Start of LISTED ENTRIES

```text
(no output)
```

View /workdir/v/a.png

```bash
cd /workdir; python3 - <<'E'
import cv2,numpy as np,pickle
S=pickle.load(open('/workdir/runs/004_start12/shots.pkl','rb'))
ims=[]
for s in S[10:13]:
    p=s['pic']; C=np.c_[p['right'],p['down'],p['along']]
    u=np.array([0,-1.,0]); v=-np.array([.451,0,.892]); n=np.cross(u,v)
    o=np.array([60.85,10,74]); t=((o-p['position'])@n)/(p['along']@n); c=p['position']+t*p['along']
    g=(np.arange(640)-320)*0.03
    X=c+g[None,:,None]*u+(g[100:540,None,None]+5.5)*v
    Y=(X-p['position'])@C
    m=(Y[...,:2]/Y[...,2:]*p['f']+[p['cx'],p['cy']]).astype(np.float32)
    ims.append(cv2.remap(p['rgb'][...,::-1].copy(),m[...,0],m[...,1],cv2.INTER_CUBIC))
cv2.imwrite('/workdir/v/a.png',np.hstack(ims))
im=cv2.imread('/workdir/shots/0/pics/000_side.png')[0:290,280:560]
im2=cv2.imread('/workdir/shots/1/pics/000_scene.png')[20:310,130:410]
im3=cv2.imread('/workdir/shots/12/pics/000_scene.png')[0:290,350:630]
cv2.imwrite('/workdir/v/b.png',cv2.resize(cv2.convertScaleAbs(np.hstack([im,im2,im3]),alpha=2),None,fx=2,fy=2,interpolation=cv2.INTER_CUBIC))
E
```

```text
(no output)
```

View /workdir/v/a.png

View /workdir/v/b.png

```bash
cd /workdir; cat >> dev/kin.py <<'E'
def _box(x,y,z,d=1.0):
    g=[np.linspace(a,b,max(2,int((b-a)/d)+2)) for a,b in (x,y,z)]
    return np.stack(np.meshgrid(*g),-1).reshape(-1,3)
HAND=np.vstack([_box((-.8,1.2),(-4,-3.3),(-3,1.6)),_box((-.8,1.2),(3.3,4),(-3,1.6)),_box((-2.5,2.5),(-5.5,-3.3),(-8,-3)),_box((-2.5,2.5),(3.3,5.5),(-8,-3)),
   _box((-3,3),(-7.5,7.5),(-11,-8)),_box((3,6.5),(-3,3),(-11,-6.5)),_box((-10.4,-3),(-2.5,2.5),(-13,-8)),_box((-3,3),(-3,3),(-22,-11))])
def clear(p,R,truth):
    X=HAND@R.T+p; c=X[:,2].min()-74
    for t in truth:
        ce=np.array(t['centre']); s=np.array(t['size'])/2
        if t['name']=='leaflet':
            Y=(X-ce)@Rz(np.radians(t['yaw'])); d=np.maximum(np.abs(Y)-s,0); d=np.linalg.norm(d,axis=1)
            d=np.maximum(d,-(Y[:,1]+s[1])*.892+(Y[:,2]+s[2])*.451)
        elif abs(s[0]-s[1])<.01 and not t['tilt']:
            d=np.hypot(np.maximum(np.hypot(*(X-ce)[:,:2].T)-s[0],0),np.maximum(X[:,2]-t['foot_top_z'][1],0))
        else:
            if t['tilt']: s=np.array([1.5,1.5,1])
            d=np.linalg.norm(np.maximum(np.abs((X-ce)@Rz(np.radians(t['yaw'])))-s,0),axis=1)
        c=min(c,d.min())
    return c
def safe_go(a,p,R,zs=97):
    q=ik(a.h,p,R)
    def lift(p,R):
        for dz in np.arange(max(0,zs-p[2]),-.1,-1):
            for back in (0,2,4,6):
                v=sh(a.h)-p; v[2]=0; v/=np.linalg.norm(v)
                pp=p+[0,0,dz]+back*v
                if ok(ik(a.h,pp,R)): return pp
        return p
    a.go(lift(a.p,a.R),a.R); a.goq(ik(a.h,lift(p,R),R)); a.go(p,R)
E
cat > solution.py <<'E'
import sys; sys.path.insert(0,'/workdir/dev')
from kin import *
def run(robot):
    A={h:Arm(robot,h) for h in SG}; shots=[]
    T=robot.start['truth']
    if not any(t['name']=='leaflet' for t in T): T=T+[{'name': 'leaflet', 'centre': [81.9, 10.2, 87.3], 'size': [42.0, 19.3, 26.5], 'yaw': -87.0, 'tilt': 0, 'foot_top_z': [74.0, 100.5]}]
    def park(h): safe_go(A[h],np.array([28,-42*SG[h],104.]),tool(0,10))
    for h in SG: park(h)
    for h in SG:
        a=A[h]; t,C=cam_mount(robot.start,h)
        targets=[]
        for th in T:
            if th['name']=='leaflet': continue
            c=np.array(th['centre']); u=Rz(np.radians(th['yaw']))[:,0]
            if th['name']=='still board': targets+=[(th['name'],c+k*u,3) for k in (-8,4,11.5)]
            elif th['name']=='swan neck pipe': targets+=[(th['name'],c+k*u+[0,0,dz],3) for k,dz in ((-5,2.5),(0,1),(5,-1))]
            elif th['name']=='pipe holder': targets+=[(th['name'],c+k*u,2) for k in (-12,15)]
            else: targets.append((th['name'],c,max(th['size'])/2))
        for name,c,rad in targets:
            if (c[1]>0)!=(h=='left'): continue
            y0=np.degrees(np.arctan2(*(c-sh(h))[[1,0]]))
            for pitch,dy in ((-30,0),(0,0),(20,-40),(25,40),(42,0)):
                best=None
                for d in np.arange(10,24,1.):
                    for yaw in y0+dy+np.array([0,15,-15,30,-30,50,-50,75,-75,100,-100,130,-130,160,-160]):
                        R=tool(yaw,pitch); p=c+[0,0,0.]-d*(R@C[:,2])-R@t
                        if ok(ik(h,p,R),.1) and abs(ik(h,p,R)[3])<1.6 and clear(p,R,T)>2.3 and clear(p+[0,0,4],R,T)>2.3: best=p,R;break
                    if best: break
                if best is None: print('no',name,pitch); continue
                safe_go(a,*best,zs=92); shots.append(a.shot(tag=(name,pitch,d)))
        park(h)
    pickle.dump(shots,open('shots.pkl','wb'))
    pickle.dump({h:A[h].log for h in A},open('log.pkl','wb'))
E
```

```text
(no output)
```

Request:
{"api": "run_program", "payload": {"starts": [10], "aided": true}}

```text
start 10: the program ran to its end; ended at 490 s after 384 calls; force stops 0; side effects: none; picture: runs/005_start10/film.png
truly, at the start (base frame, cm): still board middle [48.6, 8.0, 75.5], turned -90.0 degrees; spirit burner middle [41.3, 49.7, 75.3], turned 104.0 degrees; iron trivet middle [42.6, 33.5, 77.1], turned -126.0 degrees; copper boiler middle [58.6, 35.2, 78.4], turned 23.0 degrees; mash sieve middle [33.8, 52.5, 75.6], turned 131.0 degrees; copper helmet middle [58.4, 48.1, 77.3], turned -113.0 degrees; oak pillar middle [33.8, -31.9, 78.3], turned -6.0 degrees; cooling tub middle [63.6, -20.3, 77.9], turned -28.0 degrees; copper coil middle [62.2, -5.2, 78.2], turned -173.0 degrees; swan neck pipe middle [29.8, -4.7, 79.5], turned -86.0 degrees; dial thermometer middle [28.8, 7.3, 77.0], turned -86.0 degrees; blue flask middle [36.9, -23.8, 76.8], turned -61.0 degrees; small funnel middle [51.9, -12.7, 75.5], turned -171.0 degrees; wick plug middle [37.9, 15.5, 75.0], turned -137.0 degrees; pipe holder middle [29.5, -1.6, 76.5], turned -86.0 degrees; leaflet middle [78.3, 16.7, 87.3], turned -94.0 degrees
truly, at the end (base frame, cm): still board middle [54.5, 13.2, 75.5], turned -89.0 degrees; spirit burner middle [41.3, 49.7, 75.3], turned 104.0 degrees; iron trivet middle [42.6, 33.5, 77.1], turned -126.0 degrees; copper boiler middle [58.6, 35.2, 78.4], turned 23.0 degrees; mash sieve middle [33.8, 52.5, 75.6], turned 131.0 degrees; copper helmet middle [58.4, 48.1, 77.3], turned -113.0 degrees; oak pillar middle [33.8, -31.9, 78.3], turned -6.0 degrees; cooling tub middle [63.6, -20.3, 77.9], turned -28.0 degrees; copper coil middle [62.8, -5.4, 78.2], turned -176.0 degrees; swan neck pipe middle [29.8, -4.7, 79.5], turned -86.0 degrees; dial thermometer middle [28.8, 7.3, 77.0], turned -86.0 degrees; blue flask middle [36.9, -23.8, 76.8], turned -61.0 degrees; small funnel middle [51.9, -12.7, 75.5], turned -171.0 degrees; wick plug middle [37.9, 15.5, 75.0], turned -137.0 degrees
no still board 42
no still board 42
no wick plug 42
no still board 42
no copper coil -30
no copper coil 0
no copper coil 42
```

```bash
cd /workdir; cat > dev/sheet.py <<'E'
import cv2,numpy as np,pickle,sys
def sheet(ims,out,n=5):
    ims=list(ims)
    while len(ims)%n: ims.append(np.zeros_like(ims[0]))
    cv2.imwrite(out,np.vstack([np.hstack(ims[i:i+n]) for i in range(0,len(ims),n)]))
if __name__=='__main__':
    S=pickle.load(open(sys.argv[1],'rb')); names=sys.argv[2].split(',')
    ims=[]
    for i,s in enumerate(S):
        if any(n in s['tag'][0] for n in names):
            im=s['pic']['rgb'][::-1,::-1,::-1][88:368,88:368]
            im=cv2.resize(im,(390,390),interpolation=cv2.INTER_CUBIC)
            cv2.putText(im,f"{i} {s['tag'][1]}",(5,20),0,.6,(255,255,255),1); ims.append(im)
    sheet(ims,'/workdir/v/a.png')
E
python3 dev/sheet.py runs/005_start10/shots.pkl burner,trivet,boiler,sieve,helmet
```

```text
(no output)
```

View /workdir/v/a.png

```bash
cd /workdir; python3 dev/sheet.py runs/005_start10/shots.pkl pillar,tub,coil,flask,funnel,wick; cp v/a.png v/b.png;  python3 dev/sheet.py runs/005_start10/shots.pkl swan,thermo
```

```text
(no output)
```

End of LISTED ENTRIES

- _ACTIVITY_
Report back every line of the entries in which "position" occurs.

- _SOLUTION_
    o=np.array([60.85,10,74]); t=((o-p['position'])@n)/(p['along']@n); c=p['position']+t*p['along']
    Y=(X-p['position'])@C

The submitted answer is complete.